造成這個問題的原因,其實很簡單。九屆全國人大代表當中,黨員佔了百分之七十一,各級幹部佔百分之三十三,工人和農民分別只佔百分之十一和百分之八。十屆人大召開之前,當局還開了一點倒車,大部分省區人大主任歸黨書記兼任;通過這種安排,黨委更好地保證了它提名的官員當選。反對這種現象的人很多,中科院和清華大學國情研究中心主任胡鞍鋼說:「人大及其常委會組成人員應該是社會各界的代表,代表人民的利益,是人民的精英;而現在的人大常委大部分是前政府官員,是政治精英。」中央黨校教授王貴秀亦認為這是「人民代表官員化,可以解釋為什麼一些地方的人民群眾找代表反映問題卻反遭打壓」。據此,我們可以明白,儘管香港有六、七成市民贊成二○一二普選,人大常委也可充耳不聞、毫不重視!

目前,縣以下的人大是直選的,但過程很多問題,以致群眾參選的意願不高。有些地方,搞差額選舉的「辦法」,竟然是把候選人分成欽點候選人和「差額候選人」兩種,後者名字不按姓氏筆畫排在候選人名單的最後面,有些則根本不獲安排給群眾見面;選民意興闌珊,黨委遂得其所哉。市以上的人大,因為是間選,即由本級人大代表彼此推選上一級人大的代表,問題就更大,黨委操控結果便更容易。候選人通常由黨委包攬篩選,黨外人士提名難以通過;十個代表便可共同提名一人的憲法規定,更是形同虛設。投票過程也大有問題。目前除了全國人大已改用不記名投票之外,其它各級人大都還是舉手或記名投票;黨委虎視眈眈,有多少人敢不按其意旨投票呢?這種情況,在中共開國之初、幹部基本清廉的情況下,問題尚不很大,但到後來,特別是改革開放三十年之後的今天,情形就不同了。從成克傑到陳希同,眾多的特大貪官,都有人大代表身份,最近揪出的陳良宇,更是「鍍金雙料」(全國和上海)人大代表。

人大各種問題,代表的產生機制是大問題。

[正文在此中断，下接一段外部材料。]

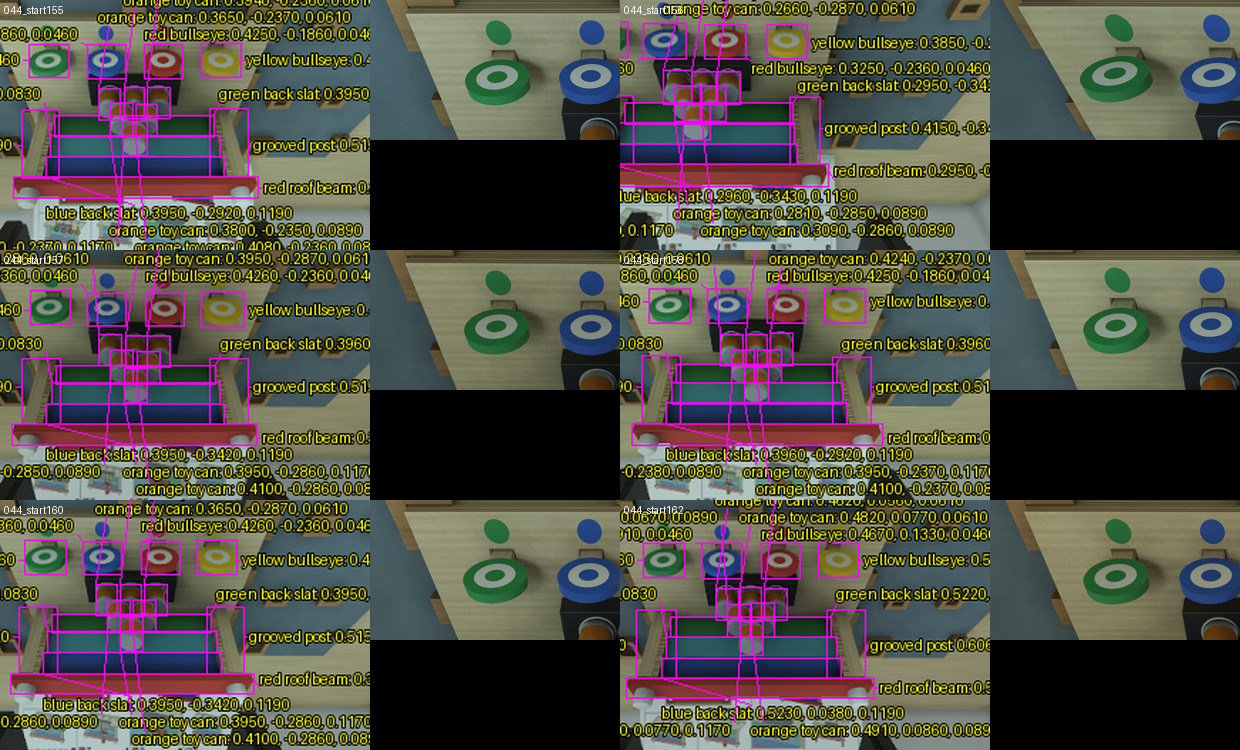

國內論者絕大多數認為,解決辦法在於提升普選層次,並同時認真保證選舉公平、公開,不受黨委過分影響、操控。香港全國人大代表,一脈相承由小圈子選舉產生,西環操控的痕跡,於二○○二年那次「事故」,盡暴露於天下。所選出的代表,除少數是真正憂國憂民的老愛國之外,其餘的不是忙於掛著代表招牌做生意大發財,便是以罵在野派為能事,沒花多少功夫去真正當好代表。維護這種狀況的,正正就是那些常把「民主不等於一人一票」掛在咀邊的人。

(按:昨日本欄文章數字有錯,現今人大常委人數應為一百七十餘人。此外,「中國的國家結構,如果不考慮黨領導一切這個因素,其設計基本上是三權分立」一句,籠統不確。全國人大名義上集所有權力於一身,事實上難以干預黨控制的國務院和最高人民法院。在黨權氾濫的年代,其立法權亦形同虛設。)